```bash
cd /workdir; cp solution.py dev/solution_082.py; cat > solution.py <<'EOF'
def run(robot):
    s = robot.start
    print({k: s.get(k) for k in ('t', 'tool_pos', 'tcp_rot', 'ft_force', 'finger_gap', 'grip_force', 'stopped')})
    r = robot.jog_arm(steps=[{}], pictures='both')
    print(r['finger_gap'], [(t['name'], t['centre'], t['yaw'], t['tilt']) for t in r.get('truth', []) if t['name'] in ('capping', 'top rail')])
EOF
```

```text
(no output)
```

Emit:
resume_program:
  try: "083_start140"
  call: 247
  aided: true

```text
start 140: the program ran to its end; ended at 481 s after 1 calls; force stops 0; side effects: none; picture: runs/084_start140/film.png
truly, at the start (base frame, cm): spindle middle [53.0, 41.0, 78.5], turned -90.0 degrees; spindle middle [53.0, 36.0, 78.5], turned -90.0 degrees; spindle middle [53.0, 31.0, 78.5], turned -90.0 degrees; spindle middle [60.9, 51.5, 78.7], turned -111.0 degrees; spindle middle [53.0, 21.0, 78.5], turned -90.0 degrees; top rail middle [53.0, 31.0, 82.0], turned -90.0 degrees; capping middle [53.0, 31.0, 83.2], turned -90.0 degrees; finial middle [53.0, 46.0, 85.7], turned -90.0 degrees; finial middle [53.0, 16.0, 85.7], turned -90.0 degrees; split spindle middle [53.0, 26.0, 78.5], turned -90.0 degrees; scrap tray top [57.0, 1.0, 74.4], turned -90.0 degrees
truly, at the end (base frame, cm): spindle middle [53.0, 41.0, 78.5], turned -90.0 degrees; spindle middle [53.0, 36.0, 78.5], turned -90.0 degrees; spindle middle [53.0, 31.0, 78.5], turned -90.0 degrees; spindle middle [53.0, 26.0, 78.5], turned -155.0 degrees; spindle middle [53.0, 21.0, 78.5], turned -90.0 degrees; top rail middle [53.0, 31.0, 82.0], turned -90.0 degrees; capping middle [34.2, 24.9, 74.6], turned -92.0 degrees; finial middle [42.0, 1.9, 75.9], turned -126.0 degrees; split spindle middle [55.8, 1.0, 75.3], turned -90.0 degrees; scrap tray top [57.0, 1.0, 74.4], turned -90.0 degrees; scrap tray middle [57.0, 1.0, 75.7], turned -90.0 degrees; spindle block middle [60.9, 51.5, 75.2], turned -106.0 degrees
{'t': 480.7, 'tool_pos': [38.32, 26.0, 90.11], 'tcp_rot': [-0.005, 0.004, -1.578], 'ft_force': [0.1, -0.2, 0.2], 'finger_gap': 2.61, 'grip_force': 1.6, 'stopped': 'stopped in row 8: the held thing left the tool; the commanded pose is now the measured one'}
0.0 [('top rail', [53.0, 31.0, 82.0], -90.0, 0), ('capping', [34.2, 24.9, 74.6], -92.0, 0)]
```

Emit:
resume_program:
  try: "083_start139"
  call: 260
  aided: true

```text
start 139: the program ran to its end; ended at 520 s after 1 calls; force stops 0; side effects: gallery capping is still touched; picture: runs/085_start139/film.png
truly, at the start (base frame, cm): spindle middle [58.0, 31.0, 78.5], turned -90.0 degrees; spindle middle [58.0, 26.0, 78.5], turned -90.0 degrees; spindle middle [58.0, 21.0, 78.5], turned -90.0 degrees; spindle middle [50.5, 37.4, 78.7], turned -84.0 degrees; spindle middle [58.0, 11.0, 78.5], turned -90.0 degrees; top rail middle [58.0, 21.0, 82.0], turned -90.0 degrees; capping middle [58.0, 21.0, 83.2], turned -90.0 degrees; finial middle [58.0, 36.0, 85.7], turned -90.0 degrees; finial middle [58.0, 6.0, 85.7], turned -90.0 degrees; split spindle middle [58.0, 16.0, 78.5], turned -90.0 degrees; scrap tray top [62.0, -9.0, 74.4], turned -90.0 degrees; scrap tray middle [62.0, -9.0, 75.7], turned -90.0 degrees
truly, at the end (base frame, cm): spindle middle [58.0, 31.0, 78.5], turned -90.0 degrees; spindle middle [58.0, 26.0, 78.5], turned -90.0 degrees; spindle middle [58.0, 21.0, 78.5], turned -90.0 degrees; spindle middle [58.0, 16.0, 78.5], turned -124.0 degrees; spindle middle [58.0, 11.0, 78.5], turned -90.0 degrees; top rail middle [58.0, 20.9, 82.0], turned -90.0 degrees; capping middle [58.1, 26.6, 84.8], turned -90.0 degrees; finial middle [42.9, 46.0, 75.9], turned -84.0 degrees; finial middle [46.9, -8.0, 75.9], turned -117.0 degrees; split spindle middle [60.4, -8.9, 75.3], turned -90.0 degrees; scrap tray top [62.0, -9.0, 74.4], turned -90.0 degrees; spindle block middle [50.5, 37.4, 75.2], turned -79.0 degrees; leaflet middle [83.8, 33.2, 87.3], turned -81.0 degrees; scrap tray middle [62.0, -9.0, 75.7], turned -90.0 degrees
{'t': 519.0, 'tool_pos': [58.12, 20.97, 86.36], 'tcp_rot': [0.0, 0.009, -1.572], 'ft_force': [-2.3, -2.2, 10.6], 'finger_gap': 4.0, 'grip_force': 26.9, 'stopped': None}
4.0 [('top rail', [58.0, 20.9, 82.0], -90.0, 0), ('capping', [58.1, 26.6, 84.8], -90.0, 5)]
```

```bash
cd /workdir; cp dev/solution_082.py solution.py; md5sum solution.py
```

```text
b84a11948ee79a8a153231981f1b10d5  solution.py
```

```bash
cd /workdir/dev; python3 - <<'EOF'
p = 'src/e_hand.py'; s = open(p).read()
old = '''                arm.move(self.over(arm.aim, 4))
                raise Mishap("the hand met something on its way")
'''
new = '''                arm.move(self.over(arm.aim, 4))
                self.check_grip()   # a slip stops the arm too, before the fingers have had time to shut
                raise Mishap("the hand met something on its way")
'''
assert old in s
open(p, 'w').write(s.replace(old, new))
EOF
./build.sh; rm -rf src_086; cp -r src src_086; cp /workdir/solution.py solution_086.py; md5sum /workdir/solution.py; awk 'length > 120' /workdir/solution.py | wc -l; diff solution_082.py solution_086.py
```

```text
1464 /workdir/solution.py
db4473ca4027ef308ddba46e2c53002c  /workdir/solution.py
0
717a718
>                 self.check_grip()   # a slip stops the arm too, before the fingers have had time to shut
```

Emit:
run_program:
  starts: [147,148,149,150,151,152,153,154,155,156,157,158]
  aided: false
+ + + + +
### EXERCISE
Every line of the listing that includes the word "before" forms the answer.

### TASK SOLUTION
                self.check_grip()   # a slip stops the arm too, before the fingers have had time to shut
>                 self.check_grip()   # a slip stops the arm too, before the fingers have had time to shut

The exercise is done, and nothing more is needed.